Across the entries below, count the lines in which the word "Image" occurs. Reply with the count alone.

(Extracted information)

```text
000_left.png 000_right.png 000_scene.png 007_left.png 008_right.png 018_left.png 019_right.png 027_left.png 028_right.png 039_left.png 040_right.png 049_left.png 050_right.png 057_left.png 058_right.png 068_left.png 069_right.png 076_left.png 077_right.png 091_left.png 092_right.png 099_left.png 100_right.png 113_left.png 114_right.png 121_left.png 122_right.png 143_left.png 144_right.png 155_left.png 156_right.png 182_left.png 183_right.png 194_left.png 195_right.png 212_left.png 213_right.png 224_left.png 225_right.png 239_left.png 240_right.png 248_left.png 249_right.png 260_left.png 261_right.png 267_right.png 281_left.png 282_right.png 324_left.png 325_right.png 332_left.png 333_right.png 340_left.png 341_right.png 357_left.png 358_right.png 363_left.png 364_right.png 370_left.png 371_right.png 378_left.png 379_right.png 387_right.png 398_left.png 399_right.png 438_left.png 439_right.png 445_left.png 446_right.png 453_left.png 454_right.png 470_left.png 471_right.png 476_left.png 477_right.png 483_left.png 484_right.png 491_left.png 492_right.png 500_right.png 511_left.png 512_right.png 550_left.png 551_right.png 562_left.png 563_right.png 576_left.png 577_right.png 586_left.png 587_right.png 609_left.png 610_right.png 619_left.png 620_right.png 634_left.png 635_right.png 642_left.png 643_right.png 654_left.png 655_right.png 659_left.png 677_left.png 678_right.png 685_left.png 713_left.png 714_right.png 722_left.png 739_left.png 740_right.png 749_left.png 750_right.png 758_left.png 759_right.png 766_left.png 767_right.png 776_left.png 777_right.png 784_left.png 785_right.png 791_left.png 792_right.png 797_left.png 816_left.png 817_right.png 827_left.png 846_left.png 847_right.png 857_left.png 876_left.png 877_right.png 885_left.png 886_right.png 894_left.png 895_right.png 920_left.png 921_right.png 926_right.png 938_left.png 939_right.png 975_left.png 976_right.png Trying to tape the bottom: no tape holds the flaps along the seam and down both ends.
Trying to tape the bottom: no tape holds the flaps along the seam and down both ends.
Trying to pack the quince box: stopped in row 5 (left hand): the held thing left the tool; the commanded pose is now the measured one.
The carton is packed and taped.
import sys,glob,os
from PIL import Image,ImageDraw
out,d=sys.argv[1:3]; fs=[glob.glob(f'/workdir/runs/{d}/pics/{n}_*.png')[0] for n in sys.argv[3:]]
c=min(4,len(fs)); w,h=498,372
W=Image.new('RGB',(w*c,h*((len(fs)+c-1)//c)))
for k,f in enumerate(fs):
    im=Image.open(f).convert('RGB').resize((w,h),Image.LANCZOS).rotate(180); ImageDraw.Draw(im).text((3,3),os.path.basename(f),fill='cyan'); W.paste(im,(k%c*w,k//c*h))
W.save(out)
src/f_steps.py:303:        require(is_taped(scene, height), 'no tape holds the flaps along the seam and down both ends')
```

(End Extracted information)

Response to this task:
3